Dr. Arie Sujito, M.Si, Ketua Departemen Sosiologi, Fisipol UGM, sepakat mengenang Dana bukan dengan kesedihan. Merenungkan dan merefleksi adalah salah satu cara mengenang Dana karena ada banyak ide dan peran yang sudah dilakukan.
“Kita masih punya pekerjaan rumah besar dan saya mengenal Dana karena dulu mahasiswa saya. Dia adalah aktivis dan selalu menjadikan pemuda sebagai subjek perubahan. Dia memiliki kampus sendiri yaitu di kantin dan disana muncul ide-ide,” kata Arie.
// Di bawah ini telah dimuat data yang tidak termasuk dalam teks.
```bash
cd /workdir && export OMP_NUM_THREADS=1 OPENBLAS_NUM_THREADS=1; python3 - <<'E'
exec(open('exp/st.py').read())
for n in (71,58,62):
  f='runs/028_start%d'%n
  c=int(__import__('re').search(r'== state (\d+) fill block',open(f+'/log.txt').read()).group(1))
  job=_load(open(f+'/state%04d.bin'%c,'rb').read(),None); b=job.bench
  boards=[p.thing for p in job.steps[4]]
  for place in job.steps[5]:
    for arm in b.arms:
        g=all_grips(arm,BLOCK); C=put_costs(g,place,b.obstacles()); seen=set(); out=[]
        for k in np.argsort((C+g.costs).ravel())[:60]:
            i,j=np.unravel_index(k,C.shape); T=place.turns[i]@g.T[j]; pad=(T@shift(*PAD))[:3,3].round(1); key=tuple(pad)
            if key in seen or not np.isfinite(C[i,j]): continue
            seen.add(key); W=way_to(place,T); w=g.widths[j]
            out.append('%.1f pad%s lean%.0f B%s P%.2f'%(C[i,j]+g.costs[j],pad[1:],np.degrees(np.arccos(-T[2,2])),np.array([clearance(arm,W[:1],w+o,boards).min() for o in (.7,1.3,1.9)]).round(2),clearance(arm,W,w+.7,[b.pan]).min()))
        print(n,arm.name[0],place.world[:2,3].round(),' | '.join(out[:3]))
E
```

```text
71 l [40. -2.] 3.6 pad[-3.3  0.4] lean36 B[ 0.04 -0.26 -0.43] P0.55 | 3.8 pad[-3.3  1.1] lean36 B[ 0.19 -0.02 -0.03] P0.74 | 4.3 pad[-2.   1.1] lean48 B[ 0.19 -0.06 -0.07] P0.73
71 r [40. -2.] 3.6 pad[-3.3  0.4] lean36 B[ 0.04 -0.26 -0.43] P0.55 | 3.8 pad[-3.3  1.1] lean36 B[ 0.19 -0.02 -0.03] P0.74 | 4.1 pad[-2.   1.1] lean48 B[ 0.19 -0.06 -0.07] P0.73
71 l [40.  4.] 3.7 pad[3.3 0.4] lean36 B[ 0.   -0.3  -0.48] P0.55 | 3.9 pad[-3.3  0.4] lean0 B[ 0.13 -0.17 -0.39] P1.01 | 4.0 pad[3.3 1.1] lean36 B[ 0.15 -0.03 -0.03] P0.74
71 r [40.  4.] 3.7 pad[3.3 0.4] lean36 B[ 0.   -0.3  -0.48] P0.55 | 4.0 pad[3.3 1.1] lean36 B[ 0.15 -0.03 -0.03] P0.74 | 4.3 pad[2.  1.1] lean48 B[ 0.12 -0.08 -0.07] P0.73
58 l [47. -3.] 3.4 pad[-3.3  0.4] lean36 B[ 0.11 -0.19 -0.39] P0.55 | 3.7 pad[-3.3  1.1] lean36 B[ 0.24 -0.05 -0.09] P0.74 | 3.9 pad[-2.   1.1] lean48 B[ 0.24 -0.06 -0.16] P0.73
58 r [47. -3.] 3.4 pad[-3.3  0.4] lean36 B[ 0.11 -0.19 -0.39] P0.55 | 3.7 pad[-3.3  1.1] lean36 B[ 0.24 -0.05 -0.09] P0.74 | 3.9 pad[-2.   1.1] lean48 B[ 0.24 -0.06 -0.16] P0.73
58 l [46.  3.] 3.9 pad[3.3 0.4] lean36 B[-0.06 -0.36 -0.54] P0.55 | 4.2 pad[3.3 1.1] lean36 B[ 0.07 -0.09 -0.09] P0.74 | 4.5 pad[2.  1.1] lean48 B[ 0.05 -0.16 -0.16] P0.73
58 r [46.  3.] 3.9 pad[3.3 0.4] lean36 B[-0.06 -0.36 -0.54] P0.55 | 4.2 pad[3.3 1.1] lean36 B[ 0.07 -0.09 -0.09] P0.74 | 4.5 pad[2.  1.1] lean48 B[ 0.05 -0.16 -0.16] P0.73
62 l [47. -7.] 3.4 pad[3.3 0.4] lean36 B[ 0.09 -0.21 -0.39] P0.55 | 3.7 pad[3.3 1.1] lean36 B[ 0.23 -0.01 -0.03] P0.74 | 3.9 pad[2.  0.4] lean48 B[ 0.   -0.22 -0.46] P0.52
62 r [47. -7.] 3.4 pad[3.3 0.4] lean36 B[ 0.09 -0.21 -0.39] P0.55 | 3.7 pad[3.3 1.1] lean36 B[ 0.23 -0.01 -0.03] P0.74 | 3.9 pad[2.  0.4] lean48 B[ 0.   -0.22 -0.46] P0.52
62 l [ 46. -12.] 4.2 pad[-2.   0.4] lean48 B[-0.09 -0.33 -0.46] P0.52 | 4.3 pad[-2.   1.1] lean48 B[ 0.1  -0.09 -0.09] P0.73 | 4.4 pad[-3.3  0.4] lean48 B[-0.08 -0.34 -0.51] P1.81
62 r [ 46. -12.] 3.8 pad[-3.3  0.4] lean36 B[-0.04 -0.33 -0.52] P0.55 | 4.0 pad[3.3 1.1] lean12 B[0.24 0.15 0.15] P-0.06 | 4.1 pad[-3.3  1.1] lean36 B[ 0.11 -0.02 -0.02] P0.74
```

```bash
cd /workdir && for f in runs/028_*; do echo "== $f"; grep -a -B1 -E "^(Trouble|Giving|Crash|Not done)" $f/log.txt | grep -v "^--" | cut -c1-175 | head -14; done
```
Arie meyakini sosiolog itu dilahirkan untuk selalu resah pada peradaban. Sosiolog bukan memapankan realitas tapi mempersoalkan realitas dengan memunculkan gagasan-gagasan yang tidak dipikirkan orang.
“Kampus membutuhkan ide-ide untuk mewarnai akademik kampus. UGM sudah dikontruksi untuk ide-ide semacam itu, dan anak muda menjadi subjek yang aktif dan kritis. Dana selalu membikin forum-forum mengajak anak-anak muda menjadi mentoring skripsi dan thesis dan ada keinginannya yaitu membangun perpustakaan kampung di Gunung Kidul,” ungkapnya. (Humas UGM/ Agung)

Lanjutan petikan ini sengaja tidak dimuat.